American Navy admiral

Michael Donald Haskins (born 8 September 1942) is a retired vice admiral in the United States Navy who was appointed Naval Inspector General in 2000. From 26 September 2001 until his retirement on 1 January 2003, he was U.S. naval aviation's Gray Eagle.

==Early life and education==
Haskins was born in Angels Camp, California. He attended the United States Naval Academy, graduating first in his class in June 1966. Awarded a Fulbright Scholarship, Haskins studied history at the University of La Plata. Returning from Argentina, he reported to flight training and was designated a naval aviator in September 1968. Selected as a Chief of Naval Operations Scholar in July 1973, he earned a master's degree in international relations and international economics at the University of Oxford.

He is the father of Eileen Laubacher.

==Military career==
Haskins served with VP-49 in Keflavík, Iceland and VP-45 in Sigonella, Sicily and Bermuda.

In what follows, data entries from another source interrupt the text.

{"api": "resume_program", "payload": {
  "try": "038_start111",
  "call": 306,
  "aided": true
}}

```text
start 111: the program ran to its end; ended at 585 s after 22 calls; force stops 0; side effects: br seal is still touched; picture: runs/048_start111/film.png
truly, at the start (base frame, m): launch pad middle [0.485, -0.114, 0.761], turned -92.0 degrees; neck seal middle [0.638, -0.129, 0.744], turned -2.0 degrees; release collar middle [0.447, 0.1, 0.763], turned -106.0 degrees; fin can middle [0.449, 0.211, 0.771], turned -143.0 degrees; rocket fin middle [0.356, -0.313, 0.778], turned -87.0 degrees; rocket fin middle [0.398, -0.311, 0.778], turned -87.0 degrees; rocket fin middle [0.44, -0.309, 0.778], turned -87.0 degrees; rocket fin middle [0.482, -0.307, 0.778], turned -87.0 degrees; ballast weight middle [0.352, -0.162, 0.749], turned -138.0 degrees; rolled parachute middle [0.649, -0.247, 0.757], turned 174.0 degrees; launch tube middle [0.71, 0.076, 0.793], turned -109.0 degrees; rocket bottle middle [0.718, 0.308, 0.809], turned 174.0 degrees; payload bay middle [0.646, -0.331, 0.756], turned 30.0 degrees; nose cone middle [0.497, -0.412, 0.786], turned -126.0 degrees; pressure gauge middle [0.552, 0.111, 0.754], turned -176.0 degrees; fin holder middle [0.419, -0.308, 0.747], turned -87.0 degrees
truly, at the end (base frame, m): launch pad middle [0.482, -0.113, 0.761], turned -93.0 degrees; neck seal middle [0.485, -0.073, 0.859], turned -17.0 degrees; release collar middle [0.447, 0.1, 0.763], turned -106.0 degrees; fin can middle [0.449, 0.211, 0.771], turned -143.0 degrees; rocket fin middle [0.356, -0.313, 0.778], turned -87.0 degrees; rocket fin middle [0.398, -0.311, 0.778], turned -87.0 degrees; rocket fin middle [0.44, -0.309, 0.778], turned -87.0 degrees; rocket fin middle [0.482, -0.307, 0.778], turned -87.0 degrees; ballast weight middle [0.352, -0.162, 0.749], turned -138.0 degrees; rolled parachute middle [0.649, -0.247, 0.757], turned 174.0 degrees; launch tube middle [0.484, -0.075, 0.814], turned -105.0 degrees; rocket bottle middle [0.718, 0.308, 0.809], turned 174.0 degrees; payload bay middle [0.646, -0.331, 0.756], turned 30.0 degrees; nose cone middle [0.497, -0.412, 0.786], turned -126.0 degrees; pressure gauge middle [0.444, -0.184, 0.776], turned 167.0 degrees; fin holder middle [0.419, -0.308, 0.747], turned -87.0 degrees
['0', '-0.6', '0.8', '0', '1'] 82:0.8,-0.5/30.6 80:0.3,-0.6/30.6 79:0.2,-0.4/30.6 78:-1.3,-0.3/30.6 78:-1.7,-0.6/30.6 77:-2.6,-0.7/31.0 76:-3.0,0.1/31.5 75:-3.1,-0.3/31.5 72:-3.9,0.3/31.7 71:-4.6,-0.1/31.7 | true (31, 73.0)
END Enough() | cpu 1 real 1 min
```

In July 1980, he became training officer for Patrol Wing Two.

Haskins became executive officer of VP-22 in May 1981 and then served as commanding officer of the squadron from 28 May 1982 to 27 June 1983, deploying to Cubi Point, Philippines. He was given command of VP-1 from 27 June 1983 to 7 May 1984, deploying to Kadena, Okinawa. Haskins later served as commanding officer of VP-31 from 21 June 1985 to 18 July 1986. His promotion to captain was approved by the U.S. Senate in March 1986.

Haskins was given command of Patrol Wing One from July 1988 to July 1990. He became the 74th Commandant of Midshipmen in December 1990. His promotion to rear admiral (lower half) was authorized in April 1992.

Haskins next served as commander of the Iceland Defense Force from August 1992 to August 1994. He was presented the Order of the Falcon by the President of Iceland for his service.

In October 1994, Haskins was given command of the U.S. Atlantic Fleet Patrol Wings. His promotion to rear admiral was approved in June 1995. He served as commander of U.S. Naval Forces Japan from June 1996 to July 1998. Haskins was presented the Order of the Sacred Treasure by the Emperor of Japan for his service.

In August 1998, Haskins became Deputy Commander in Chief of U.S. Naval Forces Europe. Returning to Washington, D.C. in July 2000, he was promoted to vice admiral and assumed command of the Office of Naval Inspector General in August.